In fact, the Government has rarely intervened in the non-residential property market in the past. Among the several rounds of demand-side management measures, only the DSD introduced in 2013 was applicable to non-residential properties. This is because for commercial properties, the Government respects the principles of free economy and is fully confident in the effectiveness of the market mechanism as the most efficient means to allocate resources in most situations. The Government will not intervene unless under exceptional circumstances, such as when there are excessive speculation activities in the market that could lead to potential risks in the macro-economy and the financial system. In 2012, when residential flat prices rose continually, prices of commercial properties also surged in parallel. The market showed clear signs of overheating, with prices of office space, retail shop space and flatted factory space risen by 25%, 41% and 46% respectively during the year. Therefore, when the DSD was introduced in 2013, the Government expanded its scope to include non-residential properties as well.

However, dented by the China-US trade tensions, the local social incidents and the COVID-19 pandemic over the past two years, the commercial property market has undergone a visible correction. The elevated prices and intense speculation activities at the time when the DSD was introduced are no longer evident. Taking the example of office space, prices have risen by a cumulative 21% since 2013 when the measure was introduced, similar to the rate of inflation over the same period, while prices of retail shop space have even declined by 1%. So far this year, transaction volume has dropped by around 80% to 90% from the level before the implementation of the DSD. Under the current economic environment, we believe the abolition of DSD for non-residential properties will unlikely lead to a revival of the intense speculation activities. This is the appropriate exit timing for the demand-side management measure. Abolishing the DSD would lower the relevant transaction costs and assist owners to sell their properties for meeting financial needs. Therefore, the Chief Executive announced this decision in the Policy Address delivered last week.

After the announcement of this decision, some commentators have mentioned whether there is also room for abolishing or relaxing the demand-side management measures for residential properties. While that is a natural question, we should first take a detailed look at the residential property market situation.

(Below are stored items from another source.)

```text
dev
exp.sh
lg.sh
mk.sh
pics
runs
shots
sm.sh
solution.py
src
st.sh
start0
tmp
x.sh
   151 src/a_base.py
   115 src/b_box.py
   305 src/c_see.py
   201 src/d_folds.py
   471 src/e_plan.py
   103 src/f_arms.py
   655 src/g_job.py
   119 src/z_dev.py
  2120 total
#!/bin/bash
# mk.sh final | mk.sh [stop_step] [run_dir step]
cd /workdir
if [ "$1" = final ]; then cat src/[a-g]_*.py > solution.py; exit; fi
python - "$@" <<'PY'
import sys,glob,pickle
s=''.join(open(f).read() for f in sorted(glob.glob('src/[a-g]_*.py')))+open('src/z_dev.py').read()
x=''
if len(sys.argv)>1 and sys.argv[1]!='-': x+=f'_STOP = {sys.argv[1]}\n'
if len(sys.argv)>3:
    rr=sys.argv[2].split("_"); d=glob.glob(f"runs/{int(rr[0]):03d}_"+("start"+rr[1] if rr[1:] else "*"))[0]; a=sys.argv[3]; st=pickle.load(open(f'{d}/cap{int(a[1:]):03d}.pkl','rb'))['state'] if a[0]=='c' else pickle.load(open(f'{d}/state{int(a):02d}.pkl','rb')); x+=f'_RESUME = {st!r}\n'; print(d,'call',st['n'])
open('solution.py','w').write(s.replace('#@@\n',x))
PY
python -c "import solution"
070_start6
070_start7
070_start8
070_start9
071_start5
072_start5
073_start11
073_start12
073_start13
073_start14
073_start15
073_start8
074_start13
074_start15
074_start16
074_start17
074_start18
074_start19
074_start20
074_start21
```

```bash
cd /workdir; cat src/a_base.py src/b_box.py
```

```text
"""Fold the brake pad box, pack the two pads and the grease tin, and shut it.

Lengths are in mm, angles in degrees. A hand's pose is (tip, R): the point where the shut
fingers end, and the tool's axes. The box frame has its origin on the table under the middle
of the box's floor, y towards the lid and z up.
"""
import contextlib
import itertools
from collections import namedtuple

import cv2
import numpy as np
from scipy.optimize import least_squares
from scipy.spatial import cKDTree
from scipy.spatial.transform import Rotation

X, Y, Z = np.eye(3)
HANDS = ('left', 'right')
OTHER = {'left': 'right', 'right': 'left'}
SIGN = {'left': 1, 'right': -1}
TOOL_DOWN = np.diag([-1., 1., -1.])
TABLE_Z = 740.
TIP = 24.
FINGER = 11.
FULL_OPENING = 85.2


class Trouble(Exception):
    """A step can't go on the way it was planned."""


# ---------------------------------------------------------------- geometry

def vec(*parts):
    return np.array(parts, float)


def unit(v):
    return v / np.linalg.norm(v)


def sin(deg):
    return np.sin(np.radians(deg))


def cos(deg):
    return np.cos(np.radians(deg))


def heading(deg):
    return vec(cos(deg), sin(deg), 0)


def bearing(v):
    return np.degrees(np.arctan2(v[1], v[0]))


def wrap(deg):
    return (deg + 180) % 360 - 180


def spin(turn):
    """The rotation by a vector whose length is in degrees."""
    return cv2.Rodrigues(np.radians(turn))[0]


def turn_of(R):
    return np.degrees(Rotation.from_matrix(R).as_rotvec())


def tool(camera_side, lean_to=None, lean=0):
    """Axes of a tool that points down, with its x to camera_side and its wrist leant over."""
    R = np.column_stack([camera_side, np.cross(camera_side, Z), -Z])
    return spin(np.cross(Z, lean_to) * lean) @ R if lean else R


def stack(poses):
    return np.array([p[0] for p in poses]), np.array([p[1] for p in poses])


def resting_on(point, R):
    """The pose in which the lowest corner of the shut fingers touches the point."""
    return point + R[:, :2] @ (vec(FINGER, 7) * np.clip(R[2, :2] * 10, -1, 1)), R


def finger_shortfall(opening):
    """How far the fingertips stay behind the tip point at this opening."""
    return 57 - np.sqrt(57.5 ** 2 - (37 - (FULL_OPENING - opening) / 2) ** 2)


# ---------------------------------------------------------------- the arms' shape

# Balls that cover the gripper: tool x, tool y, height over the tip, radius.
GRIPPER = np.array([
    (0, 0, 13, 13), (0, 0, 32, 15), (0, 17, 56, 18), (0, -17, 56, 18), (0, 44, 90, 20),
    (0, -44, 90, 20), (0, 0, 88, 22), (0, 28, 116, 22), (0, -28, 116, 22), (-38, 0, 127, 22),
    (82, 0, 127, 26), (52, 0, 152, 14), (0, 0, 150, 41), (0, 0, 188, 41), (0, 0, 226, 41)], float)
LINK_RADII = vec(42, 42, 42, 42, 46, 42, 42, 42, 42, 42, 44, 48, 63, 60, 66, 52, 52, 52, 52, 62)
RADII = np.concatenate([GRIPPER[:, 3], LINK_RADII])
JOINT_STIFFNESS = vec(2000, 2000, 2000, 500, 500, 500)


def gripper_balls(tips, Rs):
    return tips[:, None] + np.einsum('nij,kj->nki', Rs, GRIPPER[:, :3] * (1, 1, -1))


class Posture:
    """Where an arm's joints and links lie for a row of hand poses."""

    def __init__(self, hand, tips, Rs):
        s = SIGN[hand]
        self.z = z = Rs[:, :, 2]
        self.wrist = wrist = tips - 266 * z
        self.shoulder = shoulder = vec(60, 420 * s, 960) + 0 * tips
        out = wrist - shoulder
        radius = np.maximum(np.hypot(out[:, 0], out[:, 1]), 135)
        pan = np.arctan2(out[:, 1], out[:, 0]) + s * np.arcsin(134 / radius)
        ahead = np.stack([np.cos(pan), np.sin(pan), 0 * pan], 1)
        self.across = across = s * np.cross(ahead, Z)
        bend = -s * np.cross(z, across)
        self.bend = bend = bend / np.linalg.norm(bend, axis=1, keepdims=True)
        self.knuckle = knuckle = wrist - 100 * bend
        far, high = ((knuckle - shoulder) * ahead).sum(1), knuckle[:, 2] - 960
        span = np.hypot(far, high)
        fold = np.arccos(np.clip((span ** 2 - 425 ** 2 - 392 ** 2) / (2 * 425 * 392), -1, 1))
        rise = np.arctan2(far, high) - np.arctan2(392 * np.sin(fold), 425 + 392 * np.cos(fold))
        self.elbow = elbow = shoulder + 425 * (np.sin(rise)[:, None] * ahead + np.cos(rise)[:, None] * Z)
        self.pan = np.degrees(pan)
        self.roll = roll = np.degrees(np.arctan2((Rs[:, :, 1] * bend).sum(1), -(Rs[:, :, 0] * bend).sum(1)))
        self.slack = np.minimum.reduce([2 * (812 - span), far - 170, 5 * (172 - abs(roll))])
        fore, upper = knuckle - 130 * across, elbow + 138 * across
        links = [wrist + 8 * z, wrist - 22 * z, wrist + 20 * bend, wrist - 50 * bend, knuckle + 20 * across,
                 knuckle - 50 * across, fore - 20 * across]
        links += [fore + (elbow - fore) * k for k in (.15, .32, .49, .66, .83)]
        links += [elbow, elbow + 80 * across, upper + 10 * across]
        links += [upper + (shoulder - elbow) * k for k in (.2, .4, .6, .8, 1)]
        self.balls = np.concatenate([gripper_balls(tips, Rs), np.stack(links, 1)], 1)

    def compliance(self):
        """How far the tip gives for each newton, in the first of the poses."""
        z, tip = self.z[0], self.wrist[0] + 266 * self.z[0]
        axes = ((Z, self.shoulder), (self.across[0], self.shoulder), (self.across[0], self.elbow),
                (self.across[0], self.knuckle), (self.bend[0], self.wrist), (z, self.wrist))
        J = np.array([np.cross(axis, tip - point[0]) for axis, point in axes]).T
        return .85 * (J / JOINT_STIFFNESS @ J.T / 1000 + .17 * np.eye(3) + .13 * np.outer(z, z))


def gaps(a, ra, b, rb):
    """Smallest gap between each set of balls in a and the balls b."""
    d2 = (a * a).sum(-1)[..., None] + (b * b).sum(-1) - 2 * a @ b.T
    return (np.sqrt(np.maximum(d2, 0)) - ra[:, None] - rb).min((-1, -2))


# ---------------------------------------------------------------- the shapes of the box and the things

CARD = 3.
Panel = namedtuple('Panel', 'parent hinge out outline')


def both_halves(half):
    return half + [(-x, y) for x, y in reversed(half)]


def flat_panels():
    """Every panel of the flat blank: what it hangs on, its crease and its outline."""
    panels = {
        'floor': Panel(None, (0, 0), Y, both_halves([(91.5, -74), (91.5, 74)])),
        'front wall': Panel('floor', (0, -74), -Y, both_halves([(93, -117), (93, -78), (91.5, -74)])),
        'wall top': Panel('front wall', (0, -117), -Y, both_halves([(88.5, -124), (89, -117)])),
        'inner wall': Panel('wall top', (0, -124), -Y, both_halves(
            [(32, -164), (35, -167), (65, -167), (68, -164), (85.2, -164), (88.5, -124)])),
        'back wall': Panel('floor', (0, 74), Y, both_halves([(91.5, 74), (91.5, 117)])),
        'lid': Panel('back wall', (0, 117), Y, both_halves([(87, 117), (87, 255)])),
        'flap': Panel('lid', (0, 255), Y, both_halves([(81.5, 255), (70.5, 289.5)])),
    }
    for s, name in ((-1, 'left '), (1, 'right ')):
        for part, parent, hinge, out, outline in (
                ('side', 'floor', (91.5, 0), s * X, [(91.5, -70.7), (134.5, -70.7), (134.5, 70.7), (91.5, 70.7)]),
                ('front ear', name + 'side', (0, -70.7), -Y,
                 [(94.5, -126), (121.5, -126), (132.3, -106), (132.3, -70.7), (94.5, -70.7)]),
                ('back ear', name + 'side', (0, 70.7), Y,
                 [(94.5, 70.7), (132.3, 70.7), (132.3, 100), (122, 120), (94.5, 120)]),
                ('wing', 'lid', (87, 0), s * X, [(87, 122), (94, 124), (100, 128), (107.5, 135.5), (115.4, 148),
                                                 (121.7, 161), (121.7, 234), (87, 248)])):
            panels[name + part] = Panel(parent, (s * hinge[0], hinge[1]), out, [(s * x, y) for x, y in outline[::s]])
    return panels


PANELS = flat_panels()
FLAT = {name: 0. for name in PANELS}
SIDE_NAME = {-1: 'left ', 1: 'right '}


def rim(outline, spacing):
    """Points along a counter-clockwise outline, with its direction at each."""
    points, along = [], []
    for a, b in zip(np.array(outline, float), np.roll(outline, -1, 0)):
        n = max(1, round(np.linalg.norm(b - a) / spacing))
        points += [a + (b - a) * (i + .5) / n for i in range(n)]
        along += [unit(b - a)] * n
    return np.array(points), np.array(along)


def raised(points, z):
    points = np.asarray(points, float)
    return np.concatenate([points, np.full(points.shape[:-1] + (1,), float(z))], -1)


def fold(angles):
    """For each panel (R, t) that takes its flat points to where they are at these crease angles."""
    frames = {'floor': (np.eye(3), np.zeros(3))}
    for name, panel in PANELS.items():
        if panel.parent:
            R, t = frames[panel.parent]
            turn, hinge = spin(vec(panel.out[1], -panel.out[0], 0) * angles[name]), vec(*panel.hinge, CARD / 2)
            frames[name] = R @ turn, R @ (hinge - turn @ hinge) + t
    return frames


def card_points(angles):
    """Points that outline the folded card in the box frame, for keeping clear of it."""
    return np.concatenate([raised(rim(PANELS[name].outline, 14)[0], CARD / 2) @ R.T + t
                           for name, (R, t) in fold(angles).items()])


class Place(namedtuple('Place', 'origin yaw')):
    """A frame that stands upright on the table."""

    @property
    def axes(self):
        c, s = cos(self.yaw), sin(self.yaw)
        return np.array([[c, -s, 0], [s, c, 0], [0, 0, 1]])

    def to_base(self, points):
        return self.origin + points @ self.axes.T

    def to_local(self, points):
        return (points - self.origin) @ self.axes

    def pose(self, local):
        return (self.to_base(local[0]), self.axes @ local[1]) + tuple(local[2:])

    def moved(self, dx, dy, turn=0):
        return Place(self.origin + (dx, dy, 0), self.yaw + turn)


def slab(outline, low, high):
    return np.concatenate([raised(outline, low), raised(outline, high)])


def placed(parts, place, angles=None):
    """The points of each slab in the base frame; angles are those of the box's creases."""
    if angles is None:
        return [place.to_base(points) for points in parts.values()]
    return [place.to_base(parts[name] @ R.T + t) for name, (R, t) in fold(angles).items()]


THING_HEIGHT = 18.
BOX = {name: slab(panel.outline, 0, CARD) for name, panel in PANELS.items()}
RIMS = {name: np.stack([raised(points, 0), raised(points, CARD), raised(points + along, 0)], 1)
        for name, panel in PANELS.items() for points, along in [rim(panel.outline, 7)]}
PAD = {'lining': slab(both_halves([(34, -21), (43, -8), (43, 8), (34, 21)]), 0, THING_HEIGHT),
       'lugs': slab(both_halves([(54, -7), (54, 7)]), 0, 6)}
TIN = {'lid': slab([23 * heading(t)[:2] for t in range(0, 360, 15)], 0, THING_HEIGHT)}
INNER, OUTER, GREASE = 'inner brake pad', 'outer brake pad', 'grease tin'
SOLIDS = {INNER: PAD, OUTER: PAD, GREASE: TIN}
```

While the residential property market has undergone some consolidation recently due to the social incidents and epidemic, flat prices remain high given the firm end-user demand and the low interest rate environment. Flat prices have more than doubled that in 2010 before the demand-side management measures were introduced. Even when the Hong Kong economy registered negative growth for five consecutive quarters, flat prices only declined by less than 3% over the same period, reflecting the strength of the residential property market and that flat prices are still way over the affordability of the general public. These figures and trends all show that there is no room for relaxing the demand-side management measures for the residential property market at this stage.

As I have mentioned in my blog early last year, the Government shall exercise prudence when assessing whether the demand-side management measures on the private residential property market are still appropriate. The relevant framework and factors to be considered are still applicable now. The four factors include:

  1. The magnitude and pace of downward adjustment in property prices, including changes in the premium between primary property prices and secondary market property prices of the same district;
  2. Transaction volumes in both the primary and secondary markets;
  3. Future supply of residential properties, such as completion, number of units ready for sale and potential supply in the short to medium term;
  4. The overall economic situation and outlook, including local economic performance, employment situation, trend of interest rates and capital flow, as well as the external economic environment.

As always, we will continue to monitor the market situation closely and conduct dynamic assessments, but there is no need to designate hard indicators or timelines for the relaxation of the relevant measures.